Wednesday, 27 January 2016

The Wall


In 2007 I trained for and finished a marathon. At the start of that year I'd never run more than 5km and on Sunday 7th October I crossed the 42.195km finish line on the MCG turf with the broadest smile I was physically capable of.

It felt incredible, the most powerful demonstration of how rewarding effort and commitment can be. But the training was a complicated journey of many feelings: pride, frustration, dread and incredible satisfaction.

I learned how to break down a daunting goal into achievable goals and I celebrated each of them. I also tried not to punish myself when, because of illness or injury or occasionally just utter disinterest, I missed a run. 

About four weeks before The Day I experienced something that until then had been an athletes' concept I'd heard of but more like an urban myth, like an evil woman in a fable that is present as a threat in a story but not actually real.

The Wall is real.

I did my long runs on Sunday mornings. As they got longer I started earlier, often in the dark. I included parts of the actual route on my training runs so that there wouldn't be any major surprises on The Day. I wanted familiarity to cultivate calm and settle me in to The Zone, another very real state.

The longest run in my program was 30km and I did this two weeks in a row. The first time was surprisingly comfortable and I hit the home straight, the track beside the Yarra from Swanston St to Chapel St, smiling at the rowers and the cyclists, trying to keep a lid on the fact that I was actually going to make it. The next week was a physical and mental hell. When I turned on to St Kilda Road, a stretch I'd enjoyed the week before, I was overwhelmed by its straight, relentless monotony.

None of my techniques worked. I couldn't tell myself that I was a gazelle or that I loved to run; I couldn't care less about what I'd achieved so far and my most powerful mantra, spoken to the rhythm of so many of my footfalls - big, strong, wo, man - seemed utterly ridiculous.

At an intersection I ate my last three jelly beans and sucked in desperation on each of my four empty Powerade grenade bottles. I thought that people in their cars were looking at me, laughing at me. A marathoner? Don't be absurd. Go enjoy a comfortable Sunday and leave the training for tall, lean women. Real runners. 

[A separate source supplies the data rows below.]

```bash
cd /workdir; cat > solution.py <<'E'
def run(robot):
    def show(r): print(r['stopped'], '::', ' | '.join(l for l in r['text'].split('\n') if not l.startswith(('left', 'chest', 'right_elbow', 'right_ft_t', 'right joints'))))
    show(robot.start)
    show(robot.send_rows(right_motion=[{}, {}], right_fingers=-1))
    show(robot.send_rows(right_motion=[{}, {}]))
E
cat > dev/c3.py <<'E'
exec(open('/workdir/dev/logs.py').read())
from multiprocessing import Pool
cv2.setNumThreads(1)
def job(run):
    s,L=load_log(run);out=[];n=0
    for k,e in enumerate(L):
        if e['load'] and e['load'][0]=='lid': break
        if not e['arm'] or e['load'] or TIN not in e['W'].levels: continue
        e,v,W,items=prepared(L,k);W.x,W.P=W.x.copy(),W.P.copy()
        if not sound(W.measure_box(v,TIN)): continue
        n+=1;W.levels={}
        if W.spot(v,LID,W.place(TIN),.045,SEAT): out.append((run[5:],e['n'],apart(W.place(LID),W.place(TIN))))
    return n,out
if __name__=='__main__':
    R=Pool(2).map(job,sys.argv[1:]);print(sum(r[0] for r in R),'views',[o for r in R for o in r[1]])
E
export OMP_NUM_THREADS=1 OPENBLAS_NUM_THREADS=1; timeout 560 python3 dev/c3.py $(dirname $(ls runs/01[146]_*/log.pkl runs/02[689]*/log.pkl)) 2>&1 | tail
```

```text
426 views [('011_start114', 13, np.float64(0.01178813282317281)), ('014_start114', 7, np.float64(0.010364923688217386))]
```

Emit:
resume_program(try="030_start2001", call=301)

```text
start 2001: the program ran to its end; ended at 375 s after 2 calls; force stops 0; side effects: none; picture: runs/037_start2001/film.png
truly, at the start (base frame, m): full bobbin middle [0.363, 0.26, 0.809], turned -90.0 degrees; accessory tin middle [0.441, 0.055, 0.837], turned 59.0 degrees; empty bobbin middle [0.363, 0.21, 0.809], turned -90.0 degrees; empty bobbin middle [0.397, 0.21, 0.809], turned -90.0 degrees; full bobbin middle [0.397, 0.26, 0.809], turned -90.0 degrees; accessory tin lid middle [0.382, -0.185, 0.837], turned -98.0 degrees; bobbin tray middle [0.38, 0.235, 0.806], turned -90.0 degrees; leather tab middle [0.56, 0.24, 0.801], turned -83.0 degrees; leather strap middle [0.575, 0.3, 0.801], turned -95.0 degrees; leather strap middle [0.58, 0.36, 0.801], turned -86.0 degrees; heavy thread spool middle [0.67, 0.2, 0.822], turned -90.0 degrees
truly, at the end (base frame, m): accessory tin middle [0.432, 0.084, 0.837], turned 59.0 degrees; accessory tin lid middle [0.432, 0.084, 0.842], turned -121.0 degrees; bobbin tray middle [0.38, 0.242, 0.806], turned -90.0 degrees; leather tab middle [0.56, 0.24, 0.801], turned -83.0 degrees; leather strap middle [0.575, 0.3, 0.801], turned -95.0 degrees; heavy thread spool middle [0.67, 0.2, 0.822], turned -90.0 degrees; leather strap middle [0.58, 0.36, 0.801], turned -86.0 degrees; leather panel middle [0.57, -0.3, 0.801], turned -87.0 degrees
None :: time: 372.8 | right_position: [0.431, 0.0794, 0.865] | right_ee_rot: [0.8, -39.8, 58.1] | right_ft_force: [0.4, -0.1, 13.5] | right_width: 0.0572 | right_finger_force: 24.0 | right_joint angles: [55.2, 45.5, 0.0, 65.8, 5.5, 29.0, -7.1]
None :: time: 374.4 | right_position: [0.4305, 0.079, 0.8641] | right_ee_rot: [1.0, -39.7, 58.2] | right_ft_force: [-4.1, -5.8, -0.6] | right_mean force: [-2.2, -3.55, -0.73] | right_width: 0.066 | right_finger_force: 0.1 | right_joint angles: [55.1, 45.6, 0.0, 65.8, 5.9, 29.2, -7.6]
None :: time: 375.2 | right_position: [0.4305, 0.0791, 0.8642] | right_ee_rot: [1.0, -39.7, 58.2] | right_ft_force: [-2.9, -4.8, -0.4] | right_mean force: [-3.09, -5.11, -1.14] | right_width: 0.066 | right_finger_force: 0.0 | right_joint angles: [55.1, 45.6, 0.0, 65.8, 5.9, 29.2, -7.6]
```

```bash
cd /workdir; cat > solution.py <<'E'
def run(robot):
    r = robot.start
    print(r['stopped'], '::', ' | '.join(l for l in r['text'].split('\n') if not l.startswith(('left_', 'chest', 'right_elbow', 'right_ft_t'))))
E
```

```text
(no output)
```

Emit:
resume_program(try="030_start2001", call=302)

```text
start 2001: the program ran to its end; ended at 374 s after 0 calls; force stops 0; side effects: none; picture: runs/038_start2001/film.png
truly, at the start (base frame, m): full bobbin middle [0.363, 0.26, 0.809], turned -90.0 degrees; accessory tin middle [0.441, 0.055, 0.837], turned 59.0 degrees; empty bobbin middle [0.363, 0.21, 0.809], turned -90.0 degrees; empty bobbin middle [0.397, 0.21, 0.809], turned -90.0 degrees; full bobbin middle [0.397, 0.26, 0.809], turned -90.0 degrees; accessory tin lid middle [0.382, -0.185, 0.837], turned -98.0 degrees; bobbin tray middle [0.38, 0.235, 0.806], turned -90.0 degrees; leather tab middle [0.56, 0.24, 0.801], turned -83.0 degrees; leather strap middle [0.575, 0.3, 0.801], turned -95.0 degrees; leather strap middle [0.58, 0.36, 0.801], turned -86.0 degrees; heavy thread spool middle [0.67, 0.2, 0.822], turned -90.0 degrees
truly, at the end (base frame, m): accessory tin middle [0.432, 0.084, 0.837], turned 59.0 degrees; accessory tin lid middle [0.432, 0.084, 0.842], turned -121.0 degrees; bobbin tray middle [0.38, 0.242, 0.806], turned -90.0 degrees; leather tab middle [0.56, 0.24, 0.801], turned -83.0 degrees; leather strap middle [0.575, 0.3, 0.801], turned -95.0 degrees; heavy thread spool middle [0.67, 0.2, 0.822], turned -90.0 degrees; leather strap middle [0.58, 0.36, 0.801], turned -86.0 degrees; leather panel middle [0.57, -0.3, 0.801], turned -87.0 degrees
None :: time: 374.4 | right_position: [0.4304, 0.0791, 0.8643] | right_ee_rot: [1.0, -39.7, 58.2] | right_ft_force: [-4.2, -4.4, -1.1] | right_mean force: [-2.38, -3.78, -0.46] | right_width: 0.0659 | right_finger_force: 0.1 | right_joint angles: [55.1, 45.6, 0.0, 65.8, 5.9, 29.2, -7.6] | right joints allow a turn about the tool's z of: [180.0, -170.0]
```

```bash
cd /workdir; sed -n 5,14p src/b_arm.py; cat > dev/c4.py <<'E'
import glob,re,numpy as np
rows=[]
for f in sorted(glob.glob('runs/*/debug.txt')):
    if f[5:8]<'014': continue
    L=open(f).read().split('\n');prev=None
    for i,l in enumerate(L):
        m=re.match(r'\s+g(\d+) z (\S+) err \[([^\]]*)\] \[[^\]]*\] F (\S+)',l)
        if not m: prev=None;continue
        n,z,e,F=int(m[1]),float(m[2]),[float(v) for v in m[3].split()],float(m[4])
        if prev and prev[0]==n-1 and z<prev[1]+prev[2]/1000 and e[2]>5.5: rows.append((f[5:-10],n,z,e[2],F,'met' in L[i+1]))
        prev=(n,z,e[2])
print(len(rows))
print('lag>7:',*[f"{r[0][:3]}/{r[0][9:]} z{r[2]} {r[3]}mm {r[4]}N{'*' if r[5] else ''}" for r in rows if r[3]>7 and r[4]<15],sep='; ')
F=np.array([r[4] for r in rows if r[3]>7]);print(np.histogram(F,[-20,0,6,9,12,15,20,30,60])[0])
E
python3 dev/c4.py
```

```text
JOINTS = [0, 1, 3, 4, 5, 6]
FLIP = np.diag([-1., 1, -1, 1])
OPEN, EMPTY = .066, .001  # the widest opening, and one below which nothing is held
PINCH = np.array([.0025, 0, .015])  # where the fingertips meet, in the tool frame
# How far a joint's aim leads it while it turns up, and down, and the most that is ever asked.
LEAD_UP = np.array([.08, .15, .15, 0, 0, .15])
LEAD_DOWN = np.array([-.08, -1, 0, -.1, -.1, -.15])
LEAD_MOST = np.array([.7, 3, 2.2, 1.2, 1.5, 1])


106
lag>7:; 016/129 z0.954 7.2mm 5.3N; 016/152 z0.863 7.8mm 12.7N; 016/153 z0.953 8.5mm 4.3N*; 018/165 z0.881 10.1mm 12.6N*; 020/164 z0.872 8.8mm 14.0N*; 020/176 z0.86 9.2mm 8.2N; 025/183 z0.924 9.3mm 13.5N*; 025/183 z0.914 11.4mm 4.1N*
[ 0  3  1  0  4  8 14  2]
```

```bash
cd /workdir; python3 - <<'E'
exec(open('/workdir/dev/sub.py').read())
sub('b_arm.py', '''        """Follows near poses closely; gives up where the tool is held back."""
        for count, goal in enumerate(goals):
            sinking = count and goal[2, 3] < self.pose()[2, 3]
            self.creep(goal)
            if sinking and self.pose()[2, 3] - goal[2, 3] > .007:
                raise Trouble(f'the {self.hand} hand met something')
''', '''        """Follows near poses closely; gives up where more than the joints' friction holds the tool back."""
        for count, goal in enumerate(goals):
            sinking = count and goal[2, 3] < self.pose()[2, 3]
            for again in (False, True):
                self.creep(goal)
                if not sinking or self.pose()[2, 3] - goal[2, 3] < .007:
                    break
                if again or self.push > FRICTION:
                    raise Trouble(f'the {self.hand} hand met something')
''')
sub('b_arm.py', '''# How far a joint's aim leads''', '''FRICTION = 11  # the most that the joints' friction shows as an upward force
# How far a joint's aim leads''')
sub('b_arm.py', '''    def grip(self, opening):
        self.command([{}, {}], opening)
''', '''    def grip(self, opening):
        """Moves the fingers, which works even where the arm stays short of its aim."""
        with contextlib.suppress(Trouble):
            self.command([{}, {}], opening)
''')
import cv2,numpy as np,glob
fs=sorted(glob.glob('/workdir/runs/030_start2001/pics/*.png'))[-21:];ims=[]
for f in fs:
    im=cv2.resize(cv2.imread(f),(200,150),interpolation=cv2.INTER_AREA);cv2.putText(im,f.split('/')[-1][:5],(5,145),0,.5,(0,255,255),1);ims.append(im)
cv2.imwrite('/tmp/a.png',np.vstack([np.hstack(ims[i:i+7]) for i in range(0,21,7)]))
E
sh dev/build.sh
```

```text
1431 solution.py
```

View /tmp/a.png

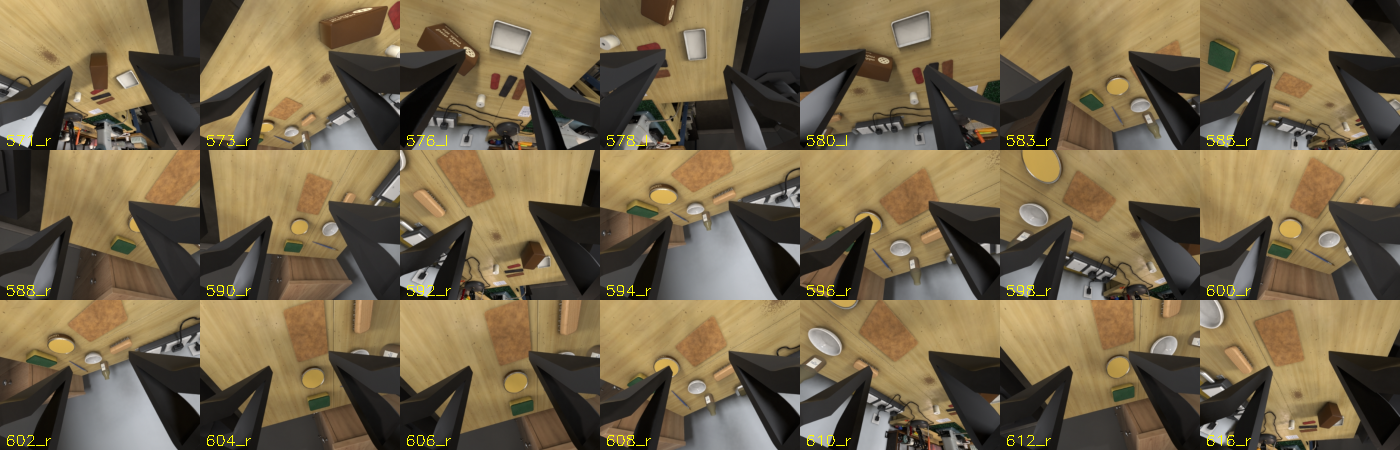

The pedestrian light turned green and my brain tried to tell my legs to move, but they refused. I was locked, rooted to the ground like a terrified woman faced with a psychopath in a horror movie. I was incredulous and furious. How could my body let me down like this? The green man started flashing red. The cars may as well have been revving their engines and lining me up like a target because I felt them as a terrible pressure that I had to escape.

I cupped my hands underneath my right knee, lifted it and dropped my right foot a pace forward. I did the same thing with my left leg, again with my right, again my left. When I made it across the street I had enough confidence to try to take some unsupported steps. I tried to slow down the thoughts, fears and anger, anything that was going to threaten my only objective: make it home.

I don't know how long it took but I did it. The two flights of stairs to my flat were agony. My cat lifted her head when I came in, looked at me and then closed her eyes again. My legs and arms shook as I looked in the fridge for a cold drink. I was exhausted, but I'd done it. 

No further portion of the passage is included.